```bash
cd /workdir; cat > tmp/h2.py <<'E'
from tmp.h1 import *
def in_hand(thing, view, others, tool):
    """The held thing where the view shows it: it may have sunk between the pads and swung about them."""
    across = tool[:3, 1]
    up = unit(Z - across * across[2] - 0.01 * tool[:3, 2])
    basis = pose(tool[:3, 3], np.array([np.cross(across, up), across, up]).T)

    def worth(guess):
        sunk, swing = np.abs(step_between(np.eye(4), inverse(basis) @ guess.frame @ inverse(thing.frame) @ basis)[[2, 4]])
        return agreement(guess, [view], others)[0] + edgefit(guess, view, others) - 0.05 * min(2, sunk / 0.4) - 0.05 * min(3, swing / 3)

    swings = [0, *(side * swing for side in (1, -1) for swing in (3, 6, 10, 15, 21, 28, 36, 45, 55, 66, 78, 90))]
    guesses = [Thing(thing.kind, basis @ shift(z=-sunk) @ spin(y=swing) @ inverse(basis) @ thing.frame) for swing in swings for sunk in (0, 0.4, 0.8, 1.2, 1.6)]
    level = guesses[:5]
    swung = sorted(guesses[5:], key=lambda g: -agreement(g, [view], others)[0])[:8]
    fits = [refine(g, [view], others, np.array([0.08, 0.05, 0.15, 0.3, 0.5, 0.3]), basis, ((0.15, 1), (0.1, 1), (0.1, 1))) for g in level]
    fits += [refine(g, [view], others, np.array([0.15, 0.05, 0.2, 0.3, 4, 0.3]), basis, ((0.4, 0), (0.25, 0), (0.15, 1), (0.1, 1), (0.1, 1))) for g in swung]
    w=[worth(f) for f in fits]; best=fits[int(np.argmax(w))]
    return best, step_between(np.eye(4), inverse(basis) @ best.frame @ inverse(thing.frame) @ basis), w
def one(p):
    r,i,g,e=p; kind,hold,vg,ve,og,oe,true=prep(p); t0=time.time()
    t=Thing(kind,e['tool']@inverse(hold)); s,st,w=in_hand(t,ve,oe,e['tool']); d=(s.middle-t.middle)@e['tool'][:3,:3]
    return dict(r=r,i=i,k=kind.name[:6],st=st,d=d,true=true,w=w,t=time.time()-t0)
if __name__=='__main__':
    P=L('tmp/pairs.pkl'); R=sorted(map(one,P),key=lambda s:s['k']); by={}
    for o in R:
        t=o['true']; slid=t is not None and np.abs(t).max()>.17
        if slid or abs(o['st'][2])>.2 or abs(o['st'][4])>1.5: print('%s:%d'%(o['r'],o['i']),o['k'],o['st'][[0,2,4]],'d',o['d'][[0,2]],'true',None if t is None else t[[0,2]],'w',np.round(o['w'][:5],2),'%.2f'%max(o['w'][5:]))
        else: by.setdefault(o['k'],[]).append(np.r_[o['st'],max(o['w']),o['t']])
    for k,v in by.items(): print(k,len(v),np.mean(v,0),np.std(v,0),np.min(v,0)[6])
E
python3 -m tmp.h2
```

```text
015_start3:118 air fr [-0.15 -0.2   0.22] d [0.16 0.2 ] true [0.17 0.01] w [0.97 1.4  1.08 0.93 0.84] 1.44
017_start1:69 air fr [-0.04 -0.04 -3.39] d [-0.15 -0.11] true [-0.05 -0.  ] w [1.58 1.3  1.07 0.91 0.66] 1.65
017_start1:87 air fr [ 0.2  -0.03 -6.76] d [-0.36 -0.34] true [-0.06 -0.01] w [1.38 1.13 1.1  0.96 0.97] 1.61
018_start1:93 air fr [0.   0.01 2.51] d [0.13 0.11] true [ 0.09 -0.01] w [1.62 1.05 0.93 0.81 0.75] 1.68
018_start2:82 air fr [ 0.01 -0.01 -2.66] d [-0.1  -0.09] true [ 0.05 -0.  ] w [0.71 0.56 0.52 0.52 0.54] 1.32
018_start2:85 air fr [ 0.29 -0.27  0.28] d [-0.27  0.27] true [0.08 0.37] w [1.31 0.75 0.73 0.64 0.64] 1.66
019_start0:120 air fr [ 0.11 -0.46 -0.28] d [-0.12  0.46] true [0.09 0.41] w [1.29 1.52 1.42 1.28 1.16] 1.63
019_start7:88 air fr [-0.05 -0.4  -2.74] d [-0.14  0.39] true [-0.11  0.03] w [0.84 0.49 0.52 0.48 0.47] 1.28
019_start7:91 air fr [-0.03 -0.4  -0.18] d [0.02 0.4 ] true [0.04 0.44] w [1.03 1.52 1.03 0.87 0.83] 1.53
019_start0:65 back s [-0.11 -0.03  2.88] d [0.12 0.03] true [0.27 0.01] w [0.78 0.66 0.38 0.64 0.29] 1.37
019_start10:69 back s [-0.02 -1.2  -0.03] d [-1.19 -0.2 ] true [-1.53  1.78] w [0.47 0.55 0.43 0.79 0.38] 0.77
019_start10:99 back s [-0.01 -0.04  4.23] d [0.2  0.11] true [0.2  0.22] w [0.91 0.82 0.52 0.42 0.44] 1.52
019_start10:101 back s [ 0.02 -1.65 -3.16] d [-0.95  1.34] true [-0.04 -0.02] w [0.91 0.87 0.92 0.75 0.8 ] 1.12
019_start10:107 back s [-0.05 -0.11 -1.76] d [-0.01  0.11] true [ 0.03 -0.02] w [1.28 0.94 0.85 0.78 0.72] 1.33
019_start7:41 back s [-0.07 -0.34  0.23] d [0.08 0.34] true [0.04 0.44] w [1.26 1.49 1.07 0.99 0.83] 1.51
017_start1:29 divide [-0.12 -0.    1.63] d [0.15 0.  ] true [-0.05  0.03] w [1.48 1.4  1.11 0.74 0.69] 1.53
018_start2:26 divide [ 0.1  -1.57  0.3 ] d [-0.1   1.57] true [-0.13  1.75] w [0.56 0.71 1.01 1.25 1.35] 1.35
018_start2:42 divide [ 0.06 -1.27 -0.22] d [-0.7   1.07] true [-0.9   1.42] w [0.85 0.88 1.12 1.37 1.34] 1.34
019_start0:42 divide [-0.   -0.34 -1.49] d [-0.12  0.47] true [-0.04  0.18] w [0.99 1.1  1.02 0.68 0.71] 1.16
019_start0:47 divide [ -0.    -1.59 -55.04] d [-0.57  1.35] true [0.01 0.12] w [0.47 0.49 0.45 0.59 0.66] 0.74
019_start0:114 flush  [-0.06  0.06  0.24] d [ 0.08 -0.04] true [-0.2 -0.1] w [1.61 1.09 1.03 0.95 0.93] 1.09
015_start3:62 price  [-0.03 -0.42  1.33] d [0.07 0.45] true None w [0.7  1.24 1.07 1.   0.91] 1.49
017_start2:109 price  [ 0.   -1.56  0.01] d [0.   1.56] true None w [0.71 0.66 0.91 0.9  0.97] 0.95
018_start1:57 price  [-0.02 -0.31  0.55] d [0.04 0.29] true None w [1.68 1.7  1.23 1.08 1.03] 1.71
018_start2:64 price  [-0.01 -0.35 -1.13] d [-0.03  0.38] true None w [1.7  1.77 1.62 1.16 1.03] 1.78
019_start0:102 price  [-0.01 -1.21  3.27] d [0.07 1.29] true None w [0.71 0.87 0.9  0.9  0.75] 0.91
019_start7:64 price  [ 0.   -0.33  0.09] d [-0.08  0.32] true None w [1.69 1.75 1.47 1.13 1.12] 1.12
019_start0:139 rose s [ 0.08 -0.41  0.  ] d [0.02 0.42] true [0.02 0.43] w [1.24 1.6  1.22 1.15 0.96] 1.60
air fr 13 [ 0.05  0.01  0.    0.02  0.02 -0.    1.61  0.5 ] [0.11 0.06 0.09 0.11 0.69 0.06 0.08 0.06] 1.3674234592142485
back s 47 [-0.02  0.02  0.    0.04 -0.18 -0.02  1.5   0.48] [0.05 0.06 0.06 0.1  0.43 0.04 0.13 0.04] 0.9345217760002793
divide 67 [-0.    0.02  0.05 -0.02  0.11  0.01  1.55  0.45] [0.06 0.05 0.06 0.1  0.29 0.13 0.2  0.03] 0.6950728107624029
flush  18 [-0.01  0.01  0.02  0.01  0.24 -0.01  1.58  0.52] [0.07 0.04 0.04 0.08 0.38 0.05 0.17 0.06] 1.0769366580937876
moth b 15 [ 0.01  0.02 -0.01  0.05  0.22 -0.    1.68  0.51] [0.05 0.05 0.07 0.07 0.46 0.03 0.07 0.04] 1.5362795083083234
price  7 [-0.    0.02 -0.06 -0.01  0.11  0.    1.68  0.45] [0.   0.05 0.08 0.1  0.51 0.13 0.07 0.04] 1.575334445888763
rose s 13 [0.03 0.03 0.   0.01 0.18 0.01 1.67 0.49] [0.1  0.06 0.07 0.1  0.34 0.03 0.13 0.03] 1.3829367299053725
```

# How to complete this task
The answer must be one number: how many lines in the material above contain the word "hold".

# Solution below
2